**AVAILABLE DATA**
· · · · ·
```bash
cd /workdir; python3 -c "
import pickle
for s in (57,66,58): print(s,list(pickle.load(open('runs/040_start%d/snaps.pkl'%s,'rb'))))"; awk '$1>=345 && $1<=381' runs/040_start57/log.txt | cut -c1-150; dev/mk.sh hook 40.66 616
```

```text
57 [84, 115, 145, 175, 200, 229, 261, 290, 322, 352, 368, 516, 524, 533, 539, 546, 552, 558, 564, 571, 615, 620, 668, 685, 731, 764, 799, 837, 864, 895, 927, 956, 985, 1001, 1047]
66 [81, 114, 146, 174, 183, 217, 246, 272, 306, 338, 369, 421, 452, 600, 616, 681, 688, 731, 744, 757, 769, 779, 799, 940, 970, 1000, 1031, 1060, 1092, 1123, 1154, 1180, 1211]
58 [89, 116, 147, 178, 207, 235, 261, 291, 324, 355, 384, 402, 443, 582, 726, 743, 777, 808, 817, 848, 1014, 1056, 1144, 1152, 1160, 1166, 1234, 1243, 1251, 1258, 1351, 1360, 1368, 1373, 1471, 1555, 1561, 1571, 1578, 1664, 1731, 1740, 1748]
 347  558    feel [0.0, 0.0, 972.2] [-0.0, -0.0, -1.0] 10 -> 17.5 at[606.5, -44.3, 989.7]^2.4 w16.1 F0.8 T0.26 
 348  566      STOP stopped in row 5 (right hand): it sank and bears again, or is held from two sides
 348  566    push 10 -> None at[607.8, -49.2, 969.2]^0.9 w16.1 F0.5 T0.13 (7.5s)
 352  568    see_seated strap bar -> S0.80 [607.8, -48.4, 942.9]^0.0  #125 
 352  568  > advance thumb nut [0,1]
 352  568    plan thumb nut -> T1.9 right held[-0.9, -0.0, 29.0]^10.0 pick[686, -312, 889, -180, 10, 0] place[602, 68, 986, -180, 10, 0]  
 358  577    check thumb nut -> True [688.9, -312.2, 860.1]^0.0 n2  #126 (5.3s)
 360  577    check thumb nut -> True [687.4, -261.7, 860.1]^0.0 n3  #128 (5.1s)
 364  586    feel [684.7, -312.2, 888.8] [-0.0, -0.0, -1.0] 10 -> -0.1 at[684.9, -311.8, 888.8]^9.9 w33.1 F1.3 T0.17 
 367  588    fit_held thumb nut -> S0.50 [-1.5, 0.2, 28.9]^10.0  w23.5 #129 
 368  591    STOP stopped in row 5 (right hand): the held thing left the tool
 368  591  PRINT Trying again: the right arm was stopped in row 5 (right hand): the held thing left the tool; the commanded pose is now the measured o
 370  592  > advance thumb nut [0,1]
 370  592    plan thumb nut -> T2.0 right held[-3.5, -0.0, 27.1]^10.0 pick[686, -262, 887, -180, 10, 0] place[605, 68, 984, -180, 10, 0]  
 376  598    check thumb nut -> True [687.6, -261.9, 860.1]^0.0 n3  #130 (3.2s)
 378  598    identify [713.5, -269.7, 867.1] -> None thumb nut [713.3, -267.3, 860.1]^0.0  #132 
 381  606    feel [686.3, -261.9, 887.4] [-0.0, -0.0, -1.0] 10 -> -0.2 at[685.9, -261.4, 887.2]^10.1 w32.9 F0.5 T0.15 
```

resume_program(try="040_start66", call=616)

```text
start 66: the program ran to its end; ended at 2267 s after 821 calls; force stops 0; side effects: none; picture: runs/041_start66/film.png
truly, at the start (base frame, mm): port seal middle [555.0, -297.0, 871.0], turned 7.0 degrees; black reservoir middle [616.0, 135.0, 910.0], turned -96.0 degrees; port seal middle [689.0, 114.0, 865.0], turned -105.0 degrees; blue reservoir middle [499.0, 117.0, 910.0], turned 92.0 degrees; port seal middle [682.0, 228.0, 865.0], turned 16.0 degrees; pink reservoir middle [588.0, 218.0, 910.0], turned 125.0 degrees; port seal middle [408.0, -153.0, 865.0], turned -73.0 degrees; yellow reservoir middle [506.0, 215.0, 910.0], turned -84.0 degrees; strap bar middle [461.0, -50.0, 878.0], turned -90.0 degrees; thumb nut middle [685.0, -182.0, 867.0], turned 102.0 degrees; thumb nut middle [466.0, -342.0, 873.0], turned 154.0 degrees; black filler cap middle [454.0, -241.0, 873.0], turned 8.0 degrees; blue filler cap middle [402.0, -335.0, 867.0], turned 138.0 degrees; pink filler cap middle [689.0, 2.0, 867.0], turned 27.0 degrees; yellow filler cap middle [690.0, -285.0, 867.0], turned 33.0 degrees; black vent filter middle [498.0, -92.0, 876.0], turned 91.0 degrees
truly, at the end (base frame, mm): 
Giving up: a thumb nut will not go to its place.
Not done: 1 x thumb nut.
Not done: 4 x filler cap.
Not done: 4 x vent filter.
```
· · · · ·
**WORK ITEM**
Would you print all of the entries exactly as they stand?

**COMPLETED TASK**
```bash
cd /workdir; python3 -c "
import pickle
for s in (57,66,58): print(s,list(pickle.load(open('runs/040_start%d/snaps.pkl'%s,'rb'))))"; awk '$1>=345 && $1<=381' runs/040_start57/log.txt | cut -c1-150; dev/mk.sh hook 40.66 616
```

```text
57 [84, 115, 145, 175, 200, 229, 261, 290, 322, 352, 368, 516, 524, 533, 539, 546, 552, 558, 564, 571, 615, 620, 668, 685, 731, 764, 799, 837, 864, 895, 927, 956, 985, 1001, 1047]
66 [81, 114, 146, 174, 183, 217, 246, 272, 306, 338, 369, 421, 452, 600, 616, 681, 688, 731, 744, 757, 769, 779, 799, 940, 970, 1000, 1031, 1060, 1092, 1123, 1154, 1180, 1211]
58 [89, 116, 147, 178, 207, 235, 261, 291, 324, 355, 384, 402, 443, 582, 726, 743, 777, 808, 817, 848, 1014, 1056, 1144, 1152, 1160, 1166, 1234, 1243, 1251, 1258, 1351, 1360, 1368, 1373, 1471, 1555, 1561, 1571, 1578, 1664, 1731, 1740, 1748]
 347  558    feel [0.0, 0.0, 972.2] [-0.0, -0.0, -1.0] 10 -> 17.5 at[606.5, -44.3, 989.7]^2.4 w16.1 F0.8 T0.26 
 348  566      STOP stopped in row 5 (right hand): it sank and bears again, or is held from two sides
 348  566    push 10 -> None at[607.8, -49.2, 969.2]^0.9 w16.1 F0.5 T0.13 (7.5s)
 352  568    see_seated strap bar -> S0.80 [607.8, -48.4, 942.9]^0.0  #125 
 352  568  > advance thumb nut [0,1]
 352  568    plan thumb nut -> T1.9 right held[-0.9, -0.0, 29.0]^10.0 pick[686, -312, 889, -180, 10, 0] place[602, 68, 986, -180, 10, 0]  
 358  577    check thumb nut -> True [688.9, -312.2, 860.1]^0.0 n2  #126 (5.3s)
 360  577    check thumb nut -> True [687.4, -261.7, 860.1]^0.0 n3  #128 (5.1s)
 364  586    feel [684.7, -312.2, 888.8] [-0.0, -0.0, -1.0] 10 -> -0.1 at[684.9, -311.8, 888.8]^9.9 w33.1 F1.3 T0.17 
 367  588    fit_held thumb nut -> S0.50 [-1.5, 0.2, 28.9]^10.0  w23.5 #129 
 368  591    STOP stopped in row 5 (right hand): the held thing left the tool
 368  591  PRINT Trying again: the right arm was stopped in row 5 (right hand): the held thing left the tool; the commanded pose is now the measured o
 370  592  > advance thumb nut [0,1]
 370  592    plan thumb nut -> T2.0 right held[-3.5, -0.0, 27.1]^10.0 pick[686, -262, 887, -180, 10, 0] place[605, 68, 984, -180, 10, 0]  
 376  598    check thumb nut -> True [687.6, -261.9, 860.1]^0.0 n3  #130 (3.2s)
 378  598    identify [713.5, -269.7, 867.1] -> None thumb nut [713.3, -267.3, 860.1]^0.0  #132 
 381  606    feel [686.3, -261.9, 887.4] [-0.0, -0.0, -1.0] 10 -> -0.2 at[685.9, -261.4, 887.2]^10.1 w32.9 F0.5 T0.15 
```

resume_program(try="040_start66", call=616)

```text
start 66: the program ran to its end; ended at 2267 s after 821 calls; force stops 0; side effects: none; picture: runs/041_start66/film.png
truly, at the start (base frame, mm): port seal middle [555.0, -297.0, 871.0], turned 7.0 degrees; black reservoir middle [616.0, 135.0, 910.0], turned -96.0 degrees; port seal middle [689.0, 114.0, 865.0], turned -105.0 degrees; blue reservoir middle [499.0, 117.0, 910.0], turned 92.0 degrees; port seal middle [682.0, 228.0, 865.0], turned 16.0 degrees; pink reservoir middle [588.0, 218.0, 910.0], turned 125.0 degrees; port seal middle [408.0, -153.0, 865.0], turned -73.0 degrees; yellow reservoir middle [506.0, 215.0, 910.0], turned -84.0 degrees; strap bar middle [461.0, -50.0, 878.0], turned -90.0 degrees; thumb nut middle [685.0, -182.0, 867.0], turned 102.0 degrees; thumb nut middle [466.0, -342.0, 873.0], turned 154.0 degrees; black filler cap middle [454.0, -241.0, 873.0], turned 8.0 degrees; blue filler cap middle [402.0, -335.0, 867.0], turned 138.0 degrees; pink filler cap middle [689.0, 2.0, 867.0], turned 27.0 degrees; yellow filler cap middle [690.0, -285.0, 867.0], turned 33.0 degrees; black vent filter middle [498.0, -92.0, 876.0], turned 91.0 degrees
truly, at the end (base frame, mm): 
Giving up: a thumb nut will not go to its place.
Not done: 1 x thumb nut.
Not done: 4 x filler cap.
Not done: 4 x vent filter.
```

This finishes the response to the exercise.